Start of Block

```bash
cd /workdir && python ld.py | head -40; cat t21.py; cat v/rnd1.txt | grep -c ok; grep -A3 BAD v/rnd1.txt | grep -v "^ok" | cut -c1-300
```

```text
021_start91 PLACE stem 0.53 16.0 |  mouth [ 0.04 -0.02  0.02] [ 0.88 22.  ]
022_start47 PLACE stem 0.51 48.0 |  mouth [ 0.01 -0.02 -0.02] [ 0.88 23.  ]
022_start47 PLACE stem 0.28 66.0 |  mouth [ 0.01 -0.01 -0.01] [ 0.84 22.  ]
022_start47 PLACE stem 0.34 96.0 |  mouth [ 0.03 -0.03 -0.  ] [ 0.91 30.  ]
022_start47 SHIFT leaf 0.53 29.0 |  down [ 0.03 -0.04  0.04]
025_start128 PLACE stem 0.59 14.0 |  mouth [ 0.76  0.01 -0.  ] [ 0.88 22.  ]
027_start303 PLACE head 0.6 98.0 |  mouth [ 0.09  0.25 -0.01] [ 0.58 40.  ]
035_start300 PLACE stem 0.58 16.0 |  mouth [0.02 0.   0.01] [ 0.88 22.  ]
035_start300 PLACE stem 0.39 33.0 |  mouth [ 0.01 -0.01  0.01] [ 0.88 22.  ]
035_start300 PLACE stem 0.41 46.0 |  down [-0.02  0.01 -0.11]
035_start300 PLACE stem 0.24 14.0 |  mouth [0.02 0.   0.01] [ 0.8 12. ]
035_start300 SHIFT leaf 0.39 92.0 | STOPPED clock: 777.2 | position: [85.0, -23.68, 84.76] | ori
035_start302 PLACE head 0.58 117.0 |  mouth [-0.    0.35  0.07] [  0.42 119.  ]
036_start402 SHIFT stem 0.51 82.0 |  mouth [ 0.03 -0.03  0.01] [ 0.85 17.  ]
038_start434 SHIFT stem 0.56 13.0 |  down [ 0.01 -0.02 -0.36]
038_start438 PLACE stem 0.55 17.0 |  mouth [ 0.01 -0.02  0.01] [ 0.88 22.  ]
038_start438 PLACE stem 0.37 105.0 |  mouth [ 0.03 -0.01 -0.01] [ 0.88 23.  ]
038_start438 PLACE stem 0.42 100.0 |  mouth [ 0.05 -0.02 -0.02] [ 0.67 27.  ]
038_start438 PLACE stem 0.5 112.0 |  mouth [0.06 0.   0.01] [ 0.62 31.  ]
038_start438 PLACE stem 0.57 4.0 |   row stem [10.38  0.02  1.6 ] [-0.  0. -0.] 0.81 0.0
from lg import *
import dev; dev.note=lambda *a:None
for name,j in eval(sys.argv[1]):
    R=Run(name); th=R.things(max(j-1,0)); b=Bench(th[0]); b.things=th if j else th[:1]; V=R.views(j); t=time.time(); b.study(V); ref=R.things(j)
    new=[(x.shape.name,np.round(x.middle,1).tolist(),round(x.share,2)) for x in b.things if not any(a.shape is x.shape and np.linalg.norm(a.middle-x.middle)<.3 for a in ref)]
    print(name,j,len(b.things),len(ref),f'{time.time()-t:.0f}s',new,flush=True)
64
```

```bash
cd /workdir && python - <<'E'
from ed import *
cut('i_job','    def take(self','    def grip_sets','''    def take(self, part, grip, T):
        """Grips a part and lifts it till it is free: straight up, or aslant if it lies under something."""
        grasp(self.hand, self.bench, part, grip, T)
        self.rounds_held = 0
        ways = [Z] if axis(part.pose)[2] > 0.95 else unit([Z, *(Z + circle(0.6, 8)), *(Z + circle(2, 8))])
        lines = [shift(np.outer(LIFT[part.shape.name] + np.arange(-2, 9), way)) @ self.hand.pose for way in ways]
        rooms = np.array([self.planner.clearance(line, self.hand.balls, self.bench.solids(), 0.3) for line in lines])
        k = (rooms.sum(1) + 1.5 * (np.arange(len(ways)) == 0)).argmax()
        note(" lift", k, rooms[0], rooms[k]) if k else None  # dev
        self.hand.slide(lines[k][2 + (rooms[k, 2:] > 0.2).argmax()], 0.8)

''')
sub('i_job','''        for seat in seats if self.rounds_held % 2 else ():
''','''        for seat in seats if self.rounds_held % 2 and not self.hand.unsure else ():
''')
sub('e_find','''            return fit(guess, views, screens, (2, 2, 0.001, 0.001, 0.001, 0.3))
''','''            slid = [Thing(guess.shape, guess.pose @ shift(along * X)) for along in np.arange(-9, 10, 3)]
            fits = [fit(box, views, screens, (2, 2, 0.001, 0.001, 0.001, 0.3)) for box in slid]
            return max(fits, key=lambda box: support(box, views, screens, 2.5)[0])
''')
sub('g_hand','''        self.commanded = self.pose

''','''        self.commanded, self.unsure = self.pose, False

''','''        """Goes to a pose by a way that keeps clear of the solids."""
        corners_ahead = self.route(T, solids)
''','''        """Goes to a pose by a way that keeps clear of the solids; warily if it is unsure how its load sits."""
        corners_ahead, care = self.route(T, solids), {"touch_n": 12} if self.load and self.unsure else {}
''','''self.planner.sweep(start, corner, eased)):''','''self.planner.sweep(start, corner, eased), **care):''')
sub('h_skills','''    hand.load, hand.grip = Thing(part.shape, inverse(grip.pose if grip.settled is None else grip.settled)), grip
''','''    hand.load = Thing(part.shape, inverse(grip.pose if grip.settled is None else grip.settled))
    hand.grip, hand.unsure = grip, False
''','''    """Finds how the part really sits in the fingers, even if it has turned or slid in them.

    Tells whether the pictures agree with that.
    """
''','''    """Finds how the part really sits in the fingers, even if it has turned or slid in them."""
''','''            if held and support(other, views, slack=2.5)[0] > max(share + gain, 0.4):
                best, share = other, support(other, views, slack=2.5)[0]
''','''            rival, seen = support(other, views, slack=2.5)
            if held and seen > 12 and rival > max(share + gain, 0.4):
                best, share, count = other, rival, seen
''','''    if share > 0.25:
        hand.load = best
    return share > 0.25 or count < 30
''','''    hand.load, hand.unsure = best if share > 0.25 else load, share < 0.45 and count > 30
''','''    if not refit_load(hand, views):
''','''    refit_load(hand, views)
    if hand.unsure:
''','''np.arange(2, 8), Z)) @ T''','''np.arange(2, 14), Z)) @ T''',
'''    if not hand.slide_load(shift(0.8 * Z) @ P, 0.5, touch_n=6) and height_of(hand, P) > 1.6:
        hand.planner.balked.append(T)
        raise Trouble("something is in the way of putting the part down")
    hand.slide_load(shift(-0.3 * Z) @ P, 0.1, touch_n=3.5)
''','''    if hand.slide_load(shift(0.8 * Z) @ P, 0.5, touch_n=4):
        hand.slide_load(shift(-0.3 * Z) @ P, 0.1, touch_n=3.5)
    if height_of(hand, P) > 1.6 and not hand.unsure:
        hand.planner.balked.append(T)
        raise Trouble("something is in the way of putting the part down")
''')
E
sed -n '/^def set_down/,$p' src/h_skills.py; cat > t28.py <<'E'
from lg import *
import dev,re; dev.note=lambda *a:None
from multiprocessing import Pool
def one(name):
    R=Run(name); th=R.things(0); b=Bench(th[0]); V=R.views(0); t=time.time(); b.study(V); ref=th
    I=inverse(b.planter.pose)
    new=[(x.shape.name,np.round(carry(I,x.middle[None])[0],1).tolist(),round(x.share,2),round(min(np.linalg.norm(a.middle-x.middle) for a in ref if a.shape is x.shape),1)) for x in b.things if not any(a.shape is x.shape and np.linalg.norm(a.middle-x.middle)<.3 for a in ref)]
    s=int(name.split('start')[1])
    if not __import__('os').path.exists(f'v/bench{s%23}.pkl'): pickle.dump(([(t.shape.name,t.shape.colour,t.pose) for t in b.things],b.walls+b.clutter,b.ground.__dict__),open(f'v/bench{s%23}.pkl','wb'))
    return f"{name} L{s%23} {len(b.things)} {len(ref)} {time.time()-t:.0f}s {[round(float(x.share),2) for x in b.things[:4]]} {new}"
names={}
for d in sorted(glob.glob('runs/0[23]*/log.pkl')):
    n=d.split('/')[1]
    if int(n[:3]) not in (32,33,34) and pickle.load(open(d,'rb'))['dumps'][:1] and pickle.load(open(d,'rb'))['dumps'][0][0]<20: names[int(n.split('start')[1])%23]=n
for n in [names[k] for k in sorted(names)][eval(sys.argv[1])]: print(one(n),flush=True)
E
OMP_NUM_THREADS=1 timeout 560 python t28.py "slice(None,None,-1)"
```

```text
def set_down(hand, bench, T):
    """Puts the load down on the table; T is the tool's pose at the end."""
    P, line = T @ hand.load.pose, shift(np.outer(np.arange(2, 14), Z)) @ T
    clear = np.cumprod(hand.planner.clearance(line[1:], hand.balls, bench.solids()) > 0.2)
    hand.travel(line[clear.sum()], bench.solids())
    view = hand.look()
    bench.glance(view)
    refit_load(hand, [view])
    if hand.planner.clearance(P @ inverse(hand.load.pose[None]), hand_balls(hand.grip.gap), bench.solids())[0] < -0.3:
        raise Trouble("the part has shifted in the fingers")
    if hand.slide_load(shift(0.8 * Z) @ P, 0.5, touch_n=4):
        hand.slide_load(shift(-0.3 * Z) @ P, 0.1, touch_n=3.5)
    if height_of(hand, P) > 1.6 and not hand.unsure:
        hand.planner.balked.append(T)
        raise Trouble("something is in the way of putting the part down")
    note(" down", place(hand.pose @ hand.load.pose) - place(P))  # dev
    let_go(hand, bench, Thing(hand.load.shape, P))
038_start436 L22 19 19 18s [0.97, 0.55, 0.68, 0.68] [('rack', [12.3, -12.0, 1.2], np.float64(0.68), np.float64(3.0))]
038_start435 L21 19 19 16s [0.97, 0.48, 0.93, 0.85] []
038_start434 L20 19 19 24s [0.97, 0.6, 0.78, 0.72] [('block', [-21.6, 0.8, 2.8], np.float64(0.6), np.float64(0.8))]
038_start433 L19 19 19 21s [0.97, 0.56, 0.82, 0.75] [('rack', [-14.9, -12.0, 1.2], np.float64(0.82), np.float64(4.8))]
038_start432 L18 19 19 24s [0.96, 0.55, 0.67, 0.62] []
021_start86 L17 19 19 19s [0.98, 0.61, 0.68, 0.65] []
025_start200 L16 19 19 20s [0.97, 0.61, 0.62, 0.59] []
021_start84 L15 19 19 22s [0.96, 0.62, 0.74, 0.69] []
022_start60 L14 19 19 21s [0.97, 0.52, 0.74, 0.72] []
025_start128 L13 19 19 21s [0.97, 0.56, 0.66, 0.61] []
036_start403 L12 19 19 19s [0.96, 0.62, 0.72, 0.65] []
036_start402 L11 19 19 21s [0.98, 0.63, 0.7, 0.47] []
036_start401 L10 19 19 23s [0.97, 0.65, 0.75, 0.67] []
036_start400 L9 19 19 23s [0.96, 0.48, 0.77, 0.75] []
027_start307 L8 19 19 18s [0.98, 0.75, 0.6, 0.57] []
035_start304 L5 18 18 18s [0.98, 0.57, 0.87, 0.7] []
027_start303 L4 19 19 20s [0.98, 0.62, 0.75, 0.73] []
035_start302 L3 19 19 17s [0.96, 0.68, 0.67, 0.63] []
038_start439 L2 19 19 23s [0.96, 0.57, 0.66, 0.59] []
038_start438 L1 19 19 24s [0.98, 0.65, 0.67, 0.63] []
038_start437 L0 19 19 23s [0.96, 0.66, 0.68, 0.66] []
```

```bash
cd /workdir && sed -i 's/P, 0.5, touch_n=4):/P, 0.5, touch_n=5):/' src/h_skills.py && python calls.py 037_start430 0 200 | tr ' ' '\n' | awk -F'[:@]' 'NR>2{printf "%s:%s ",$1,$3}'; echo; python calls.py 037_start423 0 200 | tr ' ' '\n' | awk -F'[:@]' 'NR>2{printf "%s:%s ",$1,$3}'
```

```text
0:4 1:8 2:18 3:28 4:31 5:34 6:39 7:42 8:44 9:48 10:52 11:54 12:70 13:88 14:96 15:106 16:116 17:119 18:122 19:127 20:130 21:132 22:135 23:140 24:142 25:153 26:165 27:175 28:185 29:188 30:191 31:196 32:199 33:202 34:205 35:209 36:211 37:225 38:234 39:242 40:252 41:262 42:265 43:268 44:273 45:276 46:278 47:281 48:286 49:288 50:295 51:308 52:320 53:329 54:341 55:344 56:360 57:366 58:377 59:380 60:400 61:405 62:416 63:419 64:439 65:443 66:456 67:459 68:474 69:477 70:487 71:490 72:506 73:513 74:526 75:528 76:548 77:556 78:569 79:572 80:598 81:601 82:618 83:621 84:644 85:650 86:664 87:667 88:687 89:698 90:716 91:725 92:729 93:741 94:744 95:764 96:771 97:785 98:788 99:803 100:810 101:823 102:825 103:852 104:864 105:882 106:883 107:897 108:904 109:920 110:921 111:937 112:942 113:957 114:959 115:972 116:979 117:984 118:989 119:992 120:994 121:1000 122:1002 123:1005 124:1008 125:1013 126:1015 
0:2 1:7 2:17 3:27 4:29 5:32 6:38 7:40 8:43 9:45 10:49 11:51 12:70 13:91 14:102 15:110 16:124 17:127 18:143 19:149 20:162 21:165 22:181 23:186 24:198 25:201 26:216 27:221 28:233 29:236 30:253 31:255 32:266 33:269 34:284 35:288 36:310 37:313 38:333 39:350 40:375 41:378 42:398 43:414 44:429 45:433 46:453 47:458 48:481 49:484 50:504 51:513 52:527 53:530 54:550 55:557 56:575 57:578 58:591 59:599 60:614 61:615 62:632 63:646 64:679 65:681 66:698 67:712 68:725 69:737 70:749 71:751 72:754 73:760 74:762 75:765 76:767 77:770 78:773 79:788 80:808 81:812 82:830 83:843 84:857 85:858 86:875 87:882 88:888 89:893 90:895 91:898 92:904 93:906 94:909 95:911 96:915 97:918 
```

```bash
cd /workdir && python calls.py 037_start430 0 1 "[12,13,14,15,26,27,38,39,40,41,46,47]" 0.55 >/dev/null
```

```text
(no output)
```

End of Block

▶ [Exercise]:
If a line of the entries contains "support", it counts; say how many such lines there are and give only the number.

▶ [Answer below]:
4